Not by statute. It is a doctrinal instrument. But the Cour de cassation has effectively required courts to reason through the Dintilhac heads since the late 2000s, the Fonds de Garantie and major insurers settle on its basis, and the legislature has incorporated it by reference in several reforms. Failure to use the structure now risks reversal for inadequate reasoning.
What is consolidation?
La consolidation is the date at which the victim's injuries are medically stabilised — the point of maximum medical improvement, beyond which no further recovery is expected and any remaining impairment is permanent. The Dintilhac nomenclature pivots on this date: heads of loss before consolidation are temporary (DFT, SE, PET); heads after consolidation are permanent (DFP, PEE, PEP, PA).
What is the DFP?
The déficit fonctionnel permanent is the central post-consolidation extra-patrimonial head, compensating the permanent reduction in the victim's physiological, psychological, and relational capacities measured in AIPP percentage points. It corresponds broadly to UK general damages for permanent injury, but is calculated by reference to the Barème indicatif and the Mornet schedule of point values.
What is the AIPP?
AIPP — atteinte permanente à l'intégrité physique et psychique — is the medical-expert percentage assessment of permanent impairment. It feeds directly into the DFP. A 10% AIPP for a 40-year-old will translate, under the Mornet schedule, to a DFP figure in the order of €15,000–€20,000; the rate per point rises with both age and severity.
How do the souffrances endurées (SE) work?
Souffrances endurées is the pre-consolidation pain-and-suffering head, scored by the medical expert on a seven-point scale (très léger to très important). Each grade has a customary monetary band.
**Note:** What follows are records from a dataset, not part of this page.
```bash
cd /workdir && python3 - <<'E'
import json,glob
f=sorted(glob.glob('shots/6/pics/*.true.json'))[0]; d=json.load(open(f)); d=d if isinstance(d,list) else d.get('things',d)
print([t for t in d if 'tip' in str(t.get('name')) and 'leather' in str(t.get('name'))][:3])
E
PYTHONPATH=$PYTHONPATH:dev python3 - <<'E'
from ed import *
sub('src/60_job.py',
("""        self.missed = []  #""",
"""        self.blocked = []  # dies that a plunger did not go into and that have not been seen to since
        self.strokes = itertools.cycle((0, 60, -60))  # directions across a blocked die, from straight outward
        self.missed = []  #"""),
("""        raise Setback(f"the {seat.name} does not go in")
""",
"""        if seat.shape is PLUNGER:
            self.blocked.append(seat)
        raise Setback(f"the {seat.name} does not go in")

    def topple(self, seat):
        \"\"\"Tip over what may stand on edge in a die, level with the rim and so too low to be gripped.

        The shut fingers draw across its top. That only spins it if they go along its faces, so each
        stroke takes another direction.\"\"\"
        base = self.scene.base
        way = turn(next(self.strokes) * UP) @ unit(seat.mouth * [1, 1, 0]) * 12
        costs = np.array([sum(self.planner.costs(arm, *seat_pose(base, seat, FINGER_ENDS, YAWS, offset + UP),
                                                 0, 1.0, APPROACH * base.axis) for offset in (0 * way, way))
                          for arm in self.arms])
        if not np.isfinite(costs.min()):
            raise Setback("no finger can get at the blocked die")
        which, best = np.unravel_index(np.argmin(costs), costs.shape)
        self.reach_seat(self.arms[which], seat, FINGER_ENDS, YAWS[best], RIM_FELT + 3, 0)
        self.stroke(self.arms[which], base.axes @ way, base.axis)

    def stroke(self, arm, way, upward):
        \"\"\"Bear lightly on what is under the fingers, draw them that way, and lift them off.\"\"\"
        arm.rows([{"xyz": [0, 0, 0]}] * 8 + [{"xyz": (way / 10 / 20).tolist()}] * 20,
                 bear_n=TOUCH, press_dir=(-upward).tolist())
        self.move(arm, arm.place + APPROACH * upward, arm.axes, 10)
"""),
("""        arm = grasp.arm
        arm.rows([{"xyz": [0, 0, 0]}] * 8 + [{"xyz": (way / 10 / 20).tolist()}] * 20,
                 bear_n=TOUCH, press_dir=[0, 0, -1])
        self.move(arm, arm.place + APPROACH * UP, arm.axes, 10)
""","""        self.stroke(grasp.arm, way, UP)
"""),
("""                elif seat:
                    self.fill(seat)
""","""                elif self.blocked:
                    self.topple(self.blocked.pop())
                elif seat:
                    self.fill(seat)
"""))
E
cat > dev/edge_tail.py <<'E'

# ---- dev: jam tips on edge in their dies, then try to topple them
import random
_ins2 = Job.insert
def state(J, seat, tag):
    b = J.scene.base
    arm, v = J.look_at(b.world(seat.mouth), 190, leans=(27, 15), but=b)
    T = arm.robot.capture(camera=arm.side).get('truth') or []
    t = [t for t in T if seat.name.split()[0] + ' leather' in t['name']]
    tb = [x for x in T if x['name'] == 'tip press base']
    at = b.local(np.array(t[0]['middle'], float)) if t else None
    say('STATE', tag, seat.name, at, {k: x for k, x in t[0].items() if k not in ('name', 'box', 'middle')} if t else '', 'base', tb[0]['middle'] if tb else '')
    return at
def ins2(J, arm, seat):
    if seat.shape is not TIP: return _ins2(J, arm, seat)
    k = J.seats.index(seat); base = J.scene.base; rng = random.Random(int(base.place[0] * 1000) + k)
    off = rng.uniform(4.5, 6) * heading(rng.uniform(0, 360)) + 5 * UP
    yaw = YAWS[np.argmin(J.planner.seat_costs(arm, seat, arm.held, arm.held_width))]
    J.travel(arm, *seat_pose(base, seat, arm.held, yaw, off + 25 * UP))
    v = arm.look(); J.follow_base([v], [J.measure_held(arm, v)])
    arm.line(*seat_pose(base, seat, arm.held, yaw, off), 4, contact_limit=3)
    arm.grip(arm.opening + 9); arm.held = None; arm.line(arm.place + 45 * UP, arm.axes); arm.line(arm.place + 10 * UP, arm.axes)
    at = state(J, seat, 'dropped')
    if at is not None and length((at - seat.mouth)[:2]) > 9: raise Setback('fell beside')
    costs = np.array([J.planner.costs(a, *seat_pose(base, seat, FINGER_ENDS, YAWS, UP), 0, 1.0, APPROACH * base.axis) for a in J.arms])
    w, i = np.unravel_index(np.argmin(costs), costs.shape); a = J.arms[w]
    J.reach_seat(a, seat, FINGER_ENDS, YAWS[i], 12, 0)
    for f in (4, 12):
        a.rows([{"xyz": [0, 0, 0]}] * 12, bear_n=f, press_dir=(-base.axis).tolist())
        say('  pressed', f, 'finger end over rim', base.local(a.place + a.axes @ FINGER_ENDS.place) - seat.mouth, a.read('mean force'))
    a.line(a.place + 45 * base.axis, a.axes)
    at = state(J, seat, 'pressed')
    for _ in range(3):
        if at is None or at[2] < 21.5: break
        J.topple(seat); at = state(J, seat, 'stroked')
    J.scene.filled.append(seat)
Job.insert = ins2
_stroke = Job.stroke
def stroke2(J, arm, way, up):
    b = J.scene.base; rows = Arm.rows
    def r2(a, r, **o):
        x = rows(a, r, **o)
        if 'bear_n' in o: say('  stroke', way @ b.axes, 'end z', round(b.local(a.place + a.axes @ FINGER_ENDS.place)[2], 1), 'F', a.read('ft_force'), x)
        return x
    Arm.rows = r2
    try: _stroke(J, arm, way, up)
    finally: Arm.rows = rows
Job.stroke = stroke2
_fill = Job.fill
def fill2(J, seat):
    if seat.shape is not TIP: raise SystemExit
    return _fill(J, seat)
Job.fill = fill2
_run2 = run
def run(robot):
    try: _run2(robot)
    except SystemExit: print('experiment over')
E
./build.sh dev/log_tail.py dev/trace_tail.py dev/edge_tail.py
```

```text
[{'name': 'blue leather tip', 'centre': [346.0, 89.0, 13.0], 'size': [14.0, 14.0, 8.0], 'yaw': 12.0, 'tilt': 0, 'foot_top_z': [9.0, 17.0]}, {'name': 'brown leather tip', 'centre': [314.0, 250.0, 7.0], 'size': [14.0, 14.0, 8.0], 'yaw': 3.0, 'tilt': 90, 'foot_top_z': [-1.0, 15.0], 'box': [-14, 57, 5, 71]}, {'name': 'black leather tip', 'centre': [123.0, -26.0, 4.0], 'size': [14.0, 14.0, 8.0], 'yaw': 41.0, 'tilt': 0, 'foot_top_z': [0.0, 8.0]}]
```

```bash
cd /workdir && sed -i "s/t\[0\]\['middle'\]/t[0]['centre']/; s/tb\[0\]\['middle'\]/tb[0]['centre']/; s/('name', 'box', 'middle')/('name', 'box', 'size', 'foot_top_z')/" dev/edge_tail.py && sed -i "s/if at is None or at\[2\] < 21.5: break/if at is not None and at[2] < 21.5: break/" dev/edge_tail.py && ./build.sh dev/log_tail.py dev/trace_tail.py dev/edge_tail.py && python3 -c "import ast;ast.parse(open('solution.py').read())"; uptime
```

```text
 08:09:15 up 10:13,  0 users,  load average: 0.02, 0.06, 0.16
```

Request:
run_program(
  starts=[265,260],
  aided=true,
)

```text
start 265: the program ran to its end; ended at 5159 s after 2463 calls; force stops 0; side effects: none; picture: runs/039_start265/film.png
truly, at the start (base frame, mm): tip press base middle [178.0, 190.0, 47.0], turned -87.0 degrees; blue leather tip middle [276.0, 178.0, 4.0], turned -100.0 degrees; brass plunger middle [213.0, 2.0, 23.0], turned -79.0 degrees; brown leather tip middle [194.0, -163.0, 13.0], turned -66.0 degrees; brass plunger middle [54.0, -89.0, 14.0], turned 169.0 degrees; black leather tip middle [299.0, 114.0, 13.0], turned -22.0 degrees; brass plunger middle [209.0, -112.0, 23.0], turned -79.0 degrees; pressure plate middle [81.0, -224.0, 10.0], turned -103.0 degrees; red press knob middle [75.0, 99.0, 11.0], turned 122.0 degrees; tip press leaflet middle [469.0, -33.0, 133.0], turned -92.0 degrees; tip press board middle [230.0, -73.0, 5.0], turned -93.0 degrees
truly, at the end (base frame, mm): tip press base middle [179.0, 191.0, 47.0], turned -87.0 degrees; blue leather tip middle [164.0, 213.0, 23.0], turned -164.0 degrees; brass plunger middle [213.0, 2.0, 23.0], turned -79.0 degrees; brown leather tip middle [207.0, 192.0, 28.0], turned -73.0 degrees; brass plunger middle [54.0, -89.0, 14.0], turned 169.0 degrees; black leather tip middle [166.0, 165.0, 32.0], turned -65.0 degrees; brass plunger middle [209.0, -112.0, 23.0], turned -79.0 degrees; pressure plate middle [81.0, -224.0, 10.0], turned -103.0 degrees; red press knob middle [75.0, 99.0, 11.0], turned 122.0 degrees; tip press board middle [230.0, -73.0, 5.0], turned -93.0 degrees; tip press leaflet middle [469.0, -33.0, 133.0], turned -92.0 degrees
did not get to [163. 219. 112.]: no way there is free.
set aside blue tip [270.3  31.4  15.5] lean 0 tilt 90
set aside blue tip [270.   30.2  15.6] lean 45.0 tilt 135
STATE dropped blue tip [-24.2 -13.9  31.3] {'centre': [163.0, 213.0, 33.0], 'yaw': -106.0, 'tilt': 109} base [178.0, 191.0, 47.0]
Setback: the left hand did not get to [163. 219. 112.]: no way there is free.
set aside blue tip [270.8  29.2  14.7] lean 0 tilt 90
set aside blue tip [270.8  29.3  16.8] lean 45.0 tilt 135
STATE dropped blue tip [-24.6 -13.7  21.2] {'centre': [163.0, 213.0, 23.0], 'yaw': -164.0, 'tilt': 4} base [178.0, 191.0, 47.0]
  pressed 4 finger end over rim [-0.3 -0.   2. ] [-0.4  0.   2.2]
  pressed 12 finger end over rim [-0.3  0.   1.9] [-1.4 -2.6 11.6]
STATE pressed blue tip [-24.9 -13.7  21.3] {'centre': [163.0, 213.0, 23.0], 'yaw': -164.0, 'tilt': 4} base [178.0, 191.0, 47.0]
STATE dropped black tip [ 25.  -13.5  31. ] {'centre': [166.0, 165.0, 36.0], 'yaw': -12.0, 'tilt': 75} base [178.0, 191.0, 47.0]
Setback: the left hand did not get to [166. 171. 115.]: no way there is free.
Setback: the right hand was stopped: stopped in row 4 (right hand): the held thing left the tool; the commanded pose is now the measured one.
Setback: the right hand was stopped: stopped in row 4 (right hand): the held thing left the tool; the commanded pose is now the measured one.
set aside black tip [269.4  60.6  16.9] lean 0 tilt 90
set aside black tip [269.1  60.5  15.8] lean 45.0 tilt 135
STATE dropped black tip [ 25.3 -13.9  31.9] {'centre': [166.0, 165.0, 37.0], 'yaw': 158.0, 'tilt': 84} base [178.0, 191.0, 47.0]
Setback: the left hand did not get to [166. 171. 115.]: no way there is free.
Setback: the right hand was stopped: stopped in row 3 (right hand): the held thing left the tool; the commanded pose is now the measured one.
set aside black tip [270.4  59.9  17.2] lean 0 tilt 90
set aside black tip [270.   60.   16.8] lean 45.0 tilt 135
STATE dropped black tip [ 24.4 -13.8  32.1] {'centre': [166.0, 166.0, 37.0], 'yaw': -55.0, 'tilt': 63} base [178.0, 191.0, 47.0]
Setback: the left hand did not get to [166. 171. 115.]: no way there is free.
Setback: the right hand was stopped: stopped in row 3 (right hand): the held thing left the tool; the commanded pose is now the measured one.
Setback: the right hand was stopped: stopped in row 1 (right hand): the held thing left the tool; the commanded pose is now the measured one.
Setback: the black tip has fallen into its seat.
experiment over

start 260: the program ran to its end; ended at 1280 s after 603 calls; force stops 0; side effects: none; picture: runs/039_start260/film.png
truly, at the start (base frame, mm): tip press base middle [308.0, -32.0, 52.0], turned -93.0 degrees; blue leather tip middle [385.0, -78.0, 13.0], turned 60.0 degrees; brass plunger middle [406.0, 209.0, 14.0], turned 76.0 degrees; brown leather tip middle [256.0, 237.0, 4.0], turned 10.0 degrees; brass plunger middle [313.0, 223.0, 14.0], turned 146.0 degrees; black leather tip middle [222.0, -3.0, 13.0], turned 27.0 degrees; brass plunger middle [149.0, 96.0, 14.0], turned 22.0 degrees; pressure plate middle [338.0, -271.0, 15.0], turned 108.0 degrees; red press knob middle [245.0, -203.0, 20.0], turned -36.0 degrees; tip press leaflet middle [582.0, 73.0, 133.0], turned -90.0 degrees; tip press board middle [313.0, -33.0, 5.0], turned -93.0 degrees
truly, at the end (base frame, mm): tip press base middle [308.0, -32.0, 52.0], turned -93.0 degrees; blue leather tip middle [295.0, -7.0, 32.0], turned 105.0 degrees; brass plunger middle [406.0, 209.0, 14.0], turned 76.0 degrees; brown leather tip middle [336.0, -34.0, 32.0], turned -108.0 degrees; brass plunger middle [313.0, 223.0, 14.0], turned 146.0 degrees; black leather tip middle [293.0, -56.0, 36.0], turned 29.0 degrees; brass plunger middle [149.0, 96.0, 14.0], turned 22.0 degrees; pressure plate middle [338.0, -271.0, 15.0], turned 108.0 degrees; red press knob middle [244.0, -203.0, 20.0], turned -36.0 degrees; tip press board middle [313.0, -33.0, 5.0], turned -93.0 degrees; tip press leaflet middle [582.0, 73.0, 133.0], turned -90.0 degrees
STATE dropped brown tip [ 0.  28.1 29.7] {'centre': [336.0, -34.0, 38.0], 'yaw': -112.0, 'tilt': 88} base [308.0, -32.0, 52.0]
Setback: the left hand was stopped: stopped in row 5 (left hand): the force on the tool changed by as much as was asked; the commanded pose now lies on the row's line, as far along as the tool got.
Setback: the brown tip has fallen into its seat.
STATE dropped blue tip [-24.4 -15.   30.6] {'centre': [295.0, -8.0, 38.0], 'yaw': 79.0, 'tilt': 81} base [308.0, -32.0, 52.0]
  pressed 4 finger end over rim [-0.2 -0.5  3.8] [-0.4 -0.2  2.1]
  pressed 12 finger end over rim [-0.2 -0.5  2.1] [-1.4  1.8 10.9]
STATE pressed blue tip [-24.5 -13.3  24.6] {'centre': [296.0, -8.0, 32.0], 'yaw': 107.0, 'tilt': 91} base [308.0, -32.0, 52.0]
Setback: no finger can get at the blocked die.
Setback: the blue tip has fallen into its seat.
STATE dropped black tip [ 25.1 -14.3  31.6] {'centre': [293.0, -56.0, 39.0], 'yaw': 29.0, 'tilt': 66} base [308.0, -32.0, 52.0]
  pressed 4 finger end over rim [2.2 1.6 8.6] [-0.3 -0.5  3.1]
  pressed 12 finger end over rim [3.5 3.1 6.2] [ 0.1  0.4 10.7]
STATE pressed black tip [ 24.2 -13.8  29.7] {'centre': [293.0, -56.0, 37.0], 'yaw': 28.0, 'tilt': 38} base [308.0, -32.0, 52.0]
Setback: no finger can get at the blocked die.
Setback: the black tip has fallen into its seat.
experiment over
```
A 4/7 score (moyen) typically translates to roughly €6,000–€10,000 depending on jurisdiction; a 7/7 (très important) can exceed €60,000 in catastrophic cases.
What is the Barème Mornet?
A reference schedule of indicative point values for the principal extra-patrimonial heads (DFP in particular), maintained in successive editions by Conseiller Mornet of the Cour d'appel de Paris. It is not statutory, but is treated as the working benchmark by courts of appeal across France. Updated periodically; current editions reflect inflation through the early 2020s.
How does the Fonds de Garantie pricing interact?
The Fonds de Garantie des Victimes (FGTI), which compensates victims of terrorism and certain uninsured-driver cases, publishes its own internal Dintilhac-aligned schedule. Many practitioners use FGTI offers as a floor, given the Fonds' statutory duty to make full and fair offers. ONIAM, the medical-accident compensation body, uses a similar approach for its no-fault payouts.

Sources

  • Rapport du groupe de travail chargé d'élaborer une nomenclature des préjudices corporels (Dintilhac, 2005), La Documentation française
  • Loi n° 85-677 du 5 juillet 1985 (Loi Badinter) — offer regime for road-traffic victims
  • Code de la santé publique, art. L.1142-1 et seq. — ONIAM no-fault medical-accident compensation
  • Code des assurances, art. L.421-1 et seq. — Fonds de Garantie des Victimes (FGTI)
  • Mornet, B. — Référentiel indicatif de l'indemnisation du préjudice corporel des cours d'appel (current edition)
  • Cour de cassation, 2ème ch. civ., decisions on Dintilhac compliance and reasoning standards
  • Gazette du Palais — barèmes de capitalisation (annual)
  • Avant-projet de réforme de la responsabilité civile (Chancellerie, 2017)
Editorial note. This guide explains the Dintilhac framework in general terms. It is not legal advice, and quantum should always be checked against the current Mornet edition and the jurisprudence of the relevant cour d'appel. See our full disclaimer.